Monday, March 2, 2026

Strack and Billerbeck on the Seat of Moses (cf. Matthew 23:2)

  

23:2: The scriptural scholars and the Pharisees sit on Moses’ seat.

 

ἐπὶ τῆς Μωϋσέως καθέδρας = בְּקָתֶדְרָא דְמשֶׁה.

 

The words “they sit on Moses’ seat” designate the scriptural scholars as holders of teaching authority.—From a scholar from the beginning of the 4th century we learn that there was a special kind of leaning chair (probably seats for the heads of the schools) that were called “Moses’ seat” קתדרא דמשה.

 

Pesiqta 7B: “The throne had a round head in the back” (1 Kgs 10:19). R. Aha (ca. 320) said, “Like a seat of Moses.”727—In the parallel passage in Midr. Esth. 1:2 (85A) the text is corrupt.—Things are different with Moses’ קתדרא in Exod. Rab. 43 (99B): “I sat on the mountain for 40 days and 40 nights” (so the Midrash, Deut 9:9). Is it possible that Moses sat while God stood? R. Darosa (in the 4th century) said, “God made him a leaning chair קתדרה after the kind of the leaning chair of a solicitor. When the latter come before a sovereign, they appear to stand while they merely sit.
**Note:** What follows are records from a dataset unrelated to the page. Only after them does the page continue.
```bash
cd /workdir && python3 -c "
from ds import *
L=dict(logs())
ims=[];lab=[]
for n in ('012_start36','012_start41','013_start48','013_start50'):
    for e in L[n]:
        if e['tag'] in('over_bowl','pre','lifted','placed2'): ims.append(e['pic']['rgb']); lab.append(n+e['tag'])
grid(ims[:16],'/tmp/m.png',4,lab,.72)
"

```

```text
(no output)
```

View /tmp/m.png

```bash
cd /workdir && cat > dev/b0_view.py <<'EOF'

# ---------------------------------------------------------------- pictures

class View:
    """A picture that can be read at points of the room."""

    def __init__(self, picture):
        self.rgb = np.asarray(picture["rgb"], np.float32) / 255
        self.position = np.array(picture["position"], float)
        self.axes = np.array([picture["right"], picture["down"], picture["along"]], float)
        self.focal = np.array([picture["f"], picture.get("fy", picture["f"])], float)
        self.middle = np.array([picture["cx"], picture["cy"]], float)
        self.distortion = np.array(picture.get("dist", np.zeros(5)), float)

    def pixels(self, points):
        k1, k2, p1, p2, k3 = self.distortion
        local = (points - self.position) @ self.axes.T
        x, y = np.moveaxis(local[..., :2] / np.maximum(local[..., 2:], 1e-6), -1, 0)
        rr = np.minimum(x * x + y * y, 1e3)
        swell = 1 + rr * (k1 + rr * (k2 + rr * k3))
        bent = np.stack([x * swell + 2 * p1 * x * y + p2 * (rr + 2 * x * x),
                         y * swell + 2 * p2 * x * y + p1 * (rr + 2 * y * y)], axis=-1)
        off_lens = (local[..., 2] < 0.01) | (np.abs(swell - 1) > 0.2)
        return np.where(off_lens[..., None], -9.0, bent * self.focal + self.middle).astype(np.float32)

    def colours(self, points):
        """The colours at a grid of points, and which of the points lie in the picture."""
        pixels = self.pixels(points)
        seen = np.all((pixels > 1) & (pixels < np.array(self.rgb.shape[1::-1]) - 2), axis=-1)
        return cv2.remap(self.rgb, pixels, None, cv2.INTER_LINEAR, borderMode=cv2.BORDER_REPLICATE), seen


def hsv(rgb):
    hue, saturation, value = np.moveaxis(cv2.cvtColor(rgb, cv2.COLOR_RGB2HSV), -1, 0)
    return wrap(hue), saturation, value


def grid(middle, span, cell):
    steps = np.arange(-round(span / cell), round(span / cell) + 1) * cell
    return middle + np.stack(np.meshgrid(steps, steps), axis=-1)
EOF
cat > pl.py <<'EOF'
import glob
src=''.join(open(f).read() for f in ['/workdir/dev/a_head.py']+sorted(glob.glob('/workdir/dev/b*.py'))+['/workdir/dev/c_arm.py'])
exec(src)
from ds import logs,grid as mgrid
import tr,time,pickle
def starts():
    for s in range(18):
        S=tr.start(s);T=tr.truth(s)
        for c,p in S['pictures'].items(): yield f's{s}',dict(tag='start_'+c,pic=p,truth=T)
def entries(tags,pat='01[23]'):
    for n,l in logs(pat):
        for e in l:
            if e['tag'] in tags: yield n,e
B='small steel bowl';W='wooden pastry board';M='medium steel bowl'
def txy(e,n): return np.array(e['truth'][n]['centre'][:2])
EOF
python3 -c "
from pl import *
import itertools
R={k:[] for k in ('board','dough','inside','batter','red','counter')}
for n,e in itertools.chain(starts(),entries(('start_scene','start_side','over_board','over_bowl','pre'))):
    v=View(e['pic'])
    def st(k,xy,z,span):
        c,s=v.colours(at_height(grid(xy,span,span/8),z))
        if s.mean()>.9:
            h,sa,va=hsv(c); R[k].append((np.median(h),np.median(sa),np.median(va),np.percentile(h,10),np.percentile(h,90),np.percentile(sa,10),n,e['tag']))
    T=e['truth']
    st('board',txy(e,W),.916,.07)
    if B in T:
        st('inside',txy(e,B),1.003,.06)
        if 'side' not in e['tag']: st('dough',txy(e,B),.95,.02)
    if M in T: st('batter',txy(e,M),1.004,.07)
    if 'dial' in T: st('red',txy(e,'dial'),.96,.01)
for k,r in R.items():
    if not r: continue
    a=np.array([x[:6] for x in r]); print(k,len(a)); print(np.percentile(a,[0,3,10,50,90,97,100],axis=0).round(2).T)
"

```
And here too (in Moses’ case) it was so: there was a sitting that appeared like a standing.” (Hermann L. Strack and Paul Billerbeck, A Commentary on the New Testament from the Talmud and Midrash, ed. Jacob N. Cerone, 4 vols. [trans. Andrew Bowden and Joseph Longarino; Bellingham, Wash.: Lexham Press, 2022], 1:1043)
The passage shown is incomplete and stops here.